Figure 1: Reflections from three shiny lawn-decoration balls

In 1972 Michael V. Berry of the University of Bristol published a study about reflections from such spheres as a Christmas-tree bauble, a steel ball from a bearing and a certain type of lawn decoration. As it happens, Berry is the author of an article-on a different subject-in this issue of Scientfic American [see "The Geometric Phase," I page 46]. Each sphere serves as a convex reflector, yielding miniature and distorted images that seem to lie within the sphere. A larger ball, such as one of the-lawn decorations, works better, because the images it yields are larger and more distinguishable. Within the sphere one sees a world that is more bizarre even than Lewis Carroll's looking-glass world.

If you place a large ball in the center of the lawn and look down on it, the world appears to lie within the ball's circular cross section, which I shall call the image plane. In it your eyes lie at the center and your head is surrounded by the sky. The edge of the lawn (effectively the horizon) forms a circle within the image, and trees that border the lawn stretch toward the center of the image. Tall buildings also stretch toward the center, but they are weirdly distorted with wide bases and narrow tops. Your own image is also warped: your feet seem too large and your body thins grotesquely toward your head like that of a cartoon character. The grass of the lawn rings the edge of the image plane.


Figure 2: How rays reflect from a shiny ball

The images you see are due, of course, to the reflection of light rays by the ball [see below right]. A ray that originates from h your eyes reflects back to you from the top of the ball; the ray travels down what I call the center line and then back up it. That is why the image of your eyes will always be at the center of the image plane. Rays that originate from other objects reflect and then travel to you at some angle to the center line. Berry pointed out that the extreme case is a ray that barely skims the side of the ball and is deflected negligibly by the reflection.

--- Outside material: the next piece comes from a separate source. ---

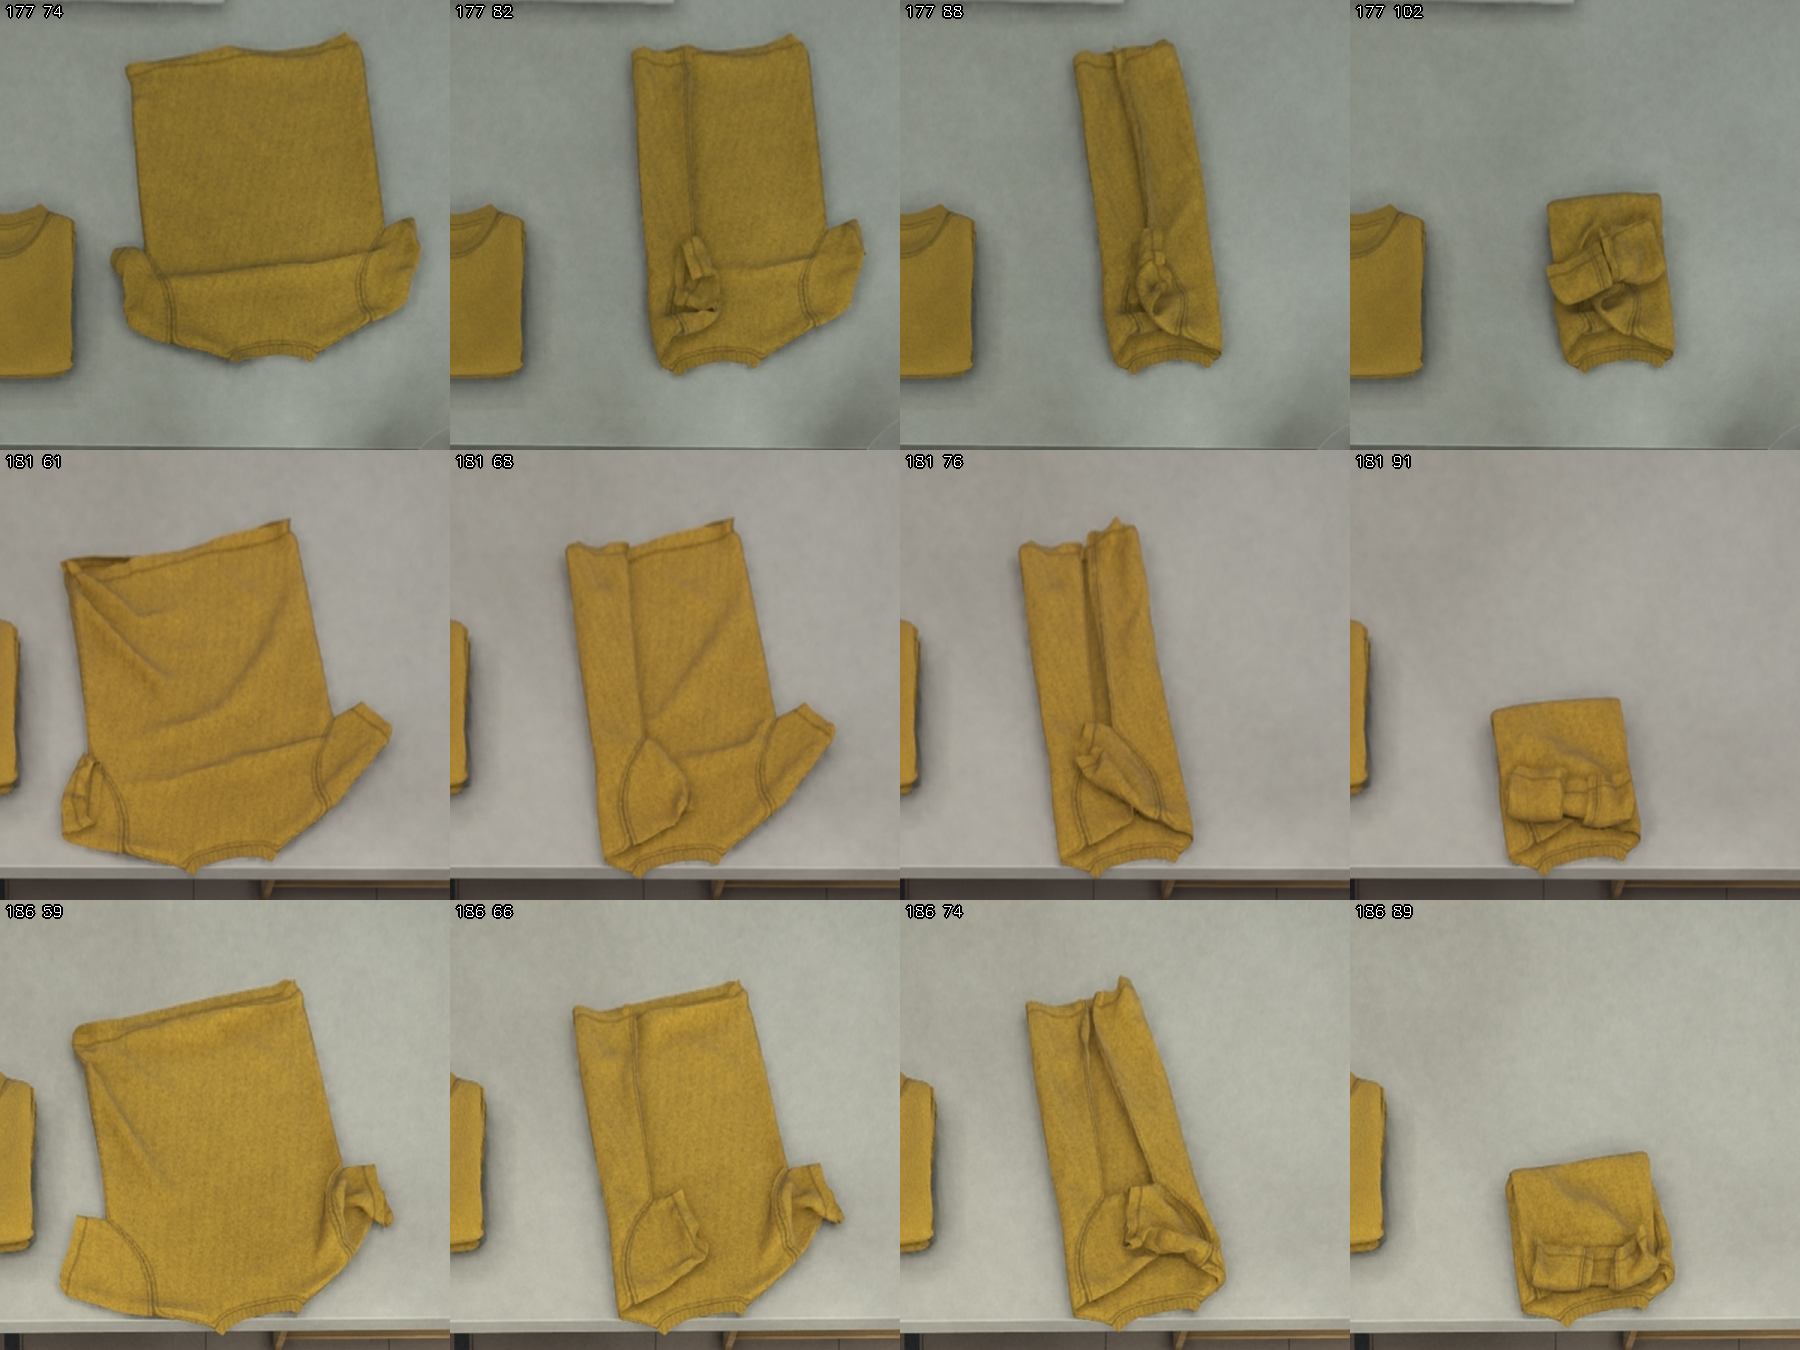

Since it is approximately tangent to the ball, I shall call it a tangent ray. It marks the boundary of what you h can see. Any point on the ground nearer to the ball than the origin of the tangent ray is hidden from view. Everything else in your surroundings has an image in the ball, except of course where your body happens to block rays from reaching the ball.

One of the rays you see originates at what is effectively the horizon, and it approaches the ball along a horizontal path. Rays that reflect higher on the ball than the horizontal ray approach the ball along a path that is angled downward, and they are said to originate above the horizon. Rays that reflect to you from points on the ball lower than the horizontal ray approach the ball from a path that is angled upward, and they are said to originate below the horizon. (This last set of rays is important in the discussion that follows. Notice that these images of the ground lie above the middle of the ball and between the points where the horizon and tangent rays reflect.)


Figure 3: Reflections from two adjacent balls

Each reflection obeys a firm rule: The initial ray and the reflected ray must have the same angle with respect to the radial line that runs from the center of the ball to the point where the ray strikes the ball's surface. In the case of the tangent ray the angles between the two rays and the radial line are both 90 degrees; in the case of the ray from your eyes the angles are zero. How the horizon ray reflects depends on the distance between you and the ball. If the distance is large compared with the ball's diameter, the angles for the horizon ray are about 45 degrees and the reflected ray is approximately vertical. If the distance is short, you see another horizon ray that reflects somewhat higher on the ball. The angles involved in the reflection are then larger and the reflected ray slants away from the vertical toward you.

The dark triangle that appears when a cluster of three balls rests on a dark background was noticed by Bob Miller, a San Francisco artist. His display of it can be seen at that city's marvelous playland of science, the Exploratorium. I wondered about the triangle and also about the multiple images of the balls and the sky that are created in the cluster of balls. How exactly do light rays reflect to make the images, and which ball gives rise to any particular image?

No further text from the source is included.